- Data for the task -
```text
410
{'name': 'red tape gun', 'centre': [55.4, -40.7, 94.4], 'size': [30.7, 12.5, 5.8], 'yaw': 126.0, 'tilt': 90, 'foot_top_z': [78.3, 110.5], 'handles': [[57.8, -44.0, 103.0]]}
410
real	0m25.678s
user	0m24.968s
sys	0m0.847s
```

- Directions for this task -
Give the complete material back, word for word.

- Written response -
```text
410
{'name': 'red tape gun', 'centre': [55.4, -40.7, 94.4], 'size': [30.7, 12.5, 5.8], 'yaw': 126.0, 'tilt': 90, 'foot_top_z': [78.3, 110.5], 'handles': [[57.8, -44.0, 103.0]]}
410
real	0m25.678s
user	0m24.968s
sys	0m0.847s
```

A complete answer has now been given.